University Town Plaza
- Location: Pensacola, Florida, U.S.
- Coordinates: 30°29′55″N 87°13′30″W﻿ / ﻿30.4986°N 87.2251°W
- Address: 7171 North Davis Highway
- Opened: 1974
- Closed: 2013 (original indoor mall)
- Developer: Cousins Properties
- Owner: Washington Prime Group
- Anchor tenants: 5
- Floor area: 747,000 square feet (69,400 m^{2}) (original mall)
- Floors: 1

= University Town Plaza =

University Town Plaza is an outdoor shopping mall in Pensacola, Florida, United States. It is being developed on the site of the former University Mall, which operated from 1974 to 2013. The mall's original anchor stores were J. C. Penney, Sears, and McRae's. In 2013, the mall was torn down except for its anchor stores and rebuilt as an outdoor complex. Anchor stores of the outdoor complex are J. C. Penney, Burlington, BJ's Wholesale Club, Conn's and Academy Sports + Outdoors. The mall is owned and managed by Washington Prime.

==History==
University Mall opened in 1974 with J. C. Penney, Sears-closed in July 2018, and McRae's, in its first location outside Mississippi. The mall was largely damaged by Hurricane Ivan in 2004, but all three anchor stores soon reopened. Plans were first announced in 2007 to redevelop the mall, which had been losing stores, but retain all three anchors.

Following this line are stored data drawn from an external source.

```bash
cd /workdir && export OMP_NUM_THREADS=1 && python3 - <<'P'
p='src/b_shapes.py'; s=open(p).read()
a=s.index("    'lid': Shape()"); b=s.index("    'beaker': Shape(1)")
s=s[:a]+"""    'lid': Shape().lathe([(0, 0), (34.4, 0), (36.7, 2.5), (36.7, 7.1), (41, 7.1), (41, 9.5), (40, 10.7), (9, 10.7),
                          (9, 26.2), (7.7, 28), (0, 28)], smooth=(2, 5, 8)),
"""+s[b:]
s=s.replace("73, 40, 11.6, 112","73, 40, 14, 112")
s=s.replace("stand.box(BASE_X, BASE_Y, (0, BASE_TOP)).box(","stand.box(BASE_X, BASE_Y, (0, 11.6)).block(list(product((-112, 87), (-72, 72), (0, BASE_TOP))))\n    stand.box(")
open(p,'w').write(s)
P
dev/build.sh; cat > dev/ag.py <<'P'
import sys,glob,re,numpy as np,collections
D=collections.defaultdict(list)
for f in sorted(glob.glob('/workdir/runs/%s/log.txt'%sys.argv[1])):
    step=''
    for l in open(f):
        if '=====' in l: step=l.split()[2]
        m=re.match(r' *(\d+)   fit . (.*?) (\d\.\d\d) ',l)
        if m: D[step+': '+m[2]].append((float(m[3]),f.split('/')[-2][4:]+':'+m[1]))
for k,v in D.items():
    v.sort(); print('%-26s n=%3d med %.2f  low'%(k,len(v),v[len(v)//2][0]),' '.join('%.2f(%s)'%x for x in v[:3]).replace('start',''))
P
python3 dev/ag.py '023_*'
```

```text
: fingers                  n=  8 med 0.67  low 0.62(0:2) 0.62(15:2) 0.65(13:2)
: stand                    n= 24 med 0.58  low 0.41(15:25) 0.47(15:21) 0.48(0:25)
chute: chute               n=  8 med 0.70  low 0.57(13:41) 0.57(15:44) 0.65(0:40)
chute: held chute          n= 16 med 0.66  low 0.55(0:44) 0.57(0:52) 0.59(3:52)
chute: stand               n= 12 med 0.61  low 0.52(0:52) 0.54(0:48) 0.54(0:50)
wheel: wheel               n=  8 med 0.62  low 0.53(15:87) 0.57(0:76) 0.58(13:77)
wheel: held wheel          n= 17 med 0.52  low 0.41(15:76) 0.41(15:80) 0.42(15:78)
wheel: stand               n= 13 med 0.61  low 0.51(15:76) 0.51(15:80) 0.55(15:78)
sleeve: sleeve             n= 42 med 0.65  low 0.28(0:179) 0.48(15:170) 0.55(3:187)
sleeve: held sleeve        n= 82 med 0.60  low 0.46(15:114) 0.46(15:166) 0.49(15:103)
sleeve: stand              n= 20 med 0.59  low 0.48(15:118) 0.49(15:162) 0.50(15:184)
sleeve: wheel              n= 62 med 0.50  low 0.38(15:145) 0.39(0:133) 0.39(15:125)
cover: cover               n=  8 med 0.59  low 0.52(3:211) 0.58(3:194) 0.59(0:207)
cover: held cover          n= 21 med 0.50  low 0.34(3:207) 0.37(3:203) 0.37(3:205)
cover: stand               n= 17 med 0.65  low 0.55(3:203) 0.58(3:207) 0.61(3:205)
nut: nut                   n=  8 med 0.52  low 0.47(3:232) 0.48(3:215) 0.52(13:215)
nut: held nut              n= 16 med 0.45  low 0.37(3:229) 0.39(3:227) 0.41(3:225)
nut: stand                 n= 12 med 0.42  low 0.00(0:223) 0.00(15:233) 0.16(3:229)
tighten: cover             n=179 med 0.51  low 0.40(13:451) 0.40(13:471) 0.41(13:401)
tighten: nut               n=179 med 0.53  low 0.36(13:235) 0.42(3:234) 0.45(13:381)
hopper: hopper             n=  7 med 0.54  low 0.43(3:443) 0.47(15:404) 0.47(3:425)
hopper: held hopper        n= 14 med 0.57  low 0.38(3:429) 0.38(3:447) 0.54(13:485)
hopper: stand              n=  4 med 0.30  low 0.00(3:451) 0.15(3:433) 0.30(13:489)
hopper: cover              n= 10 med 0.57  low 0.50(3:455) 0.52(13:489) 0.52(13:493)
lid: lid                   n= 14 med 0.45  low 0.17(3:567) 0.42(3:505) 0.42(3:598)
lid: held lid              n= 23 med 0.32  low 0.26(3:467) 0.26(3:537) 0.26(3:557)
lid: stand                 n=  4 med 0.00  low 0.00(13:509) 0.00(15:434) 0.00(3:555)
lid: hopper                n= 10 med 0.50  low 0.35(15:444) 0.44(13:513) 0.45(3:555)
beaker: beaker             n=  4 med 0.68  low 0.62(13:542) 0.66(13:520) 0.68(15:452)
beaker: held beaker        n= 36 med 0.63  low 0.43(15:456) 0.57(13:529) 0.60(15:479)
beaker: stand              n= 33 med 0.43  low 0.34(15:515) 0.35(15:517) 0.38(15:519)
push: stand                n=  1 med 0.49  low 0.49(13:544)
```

Belk, which bought the McRae's chain, closed its store at the mall in 2011 and consolidated into a newly relocated store at Cordova Mall. In 2013, Simon began demolition of the mall property, and announced the newly redeveloped mall would include Academy Sports + Outdoors, Burlington Coat Factory, and Toys "R" Us, which closed in June 2018. The first phase of renovation would also include a new series of inline shops including Famous Footwear, Motherhood Maternity, and a Jimmy John's restaurant. J. C. Penney has remained operational at the mall.

In 2015, Sears Holdings spun off 235 of its properties, including the Sears at University Town Plaza, into Seritage Growth Properties. The former Sears was torn down in 2019 for a BJ's Wholesale Club.

Conn's would open in the former Toys "R" Us in 2022.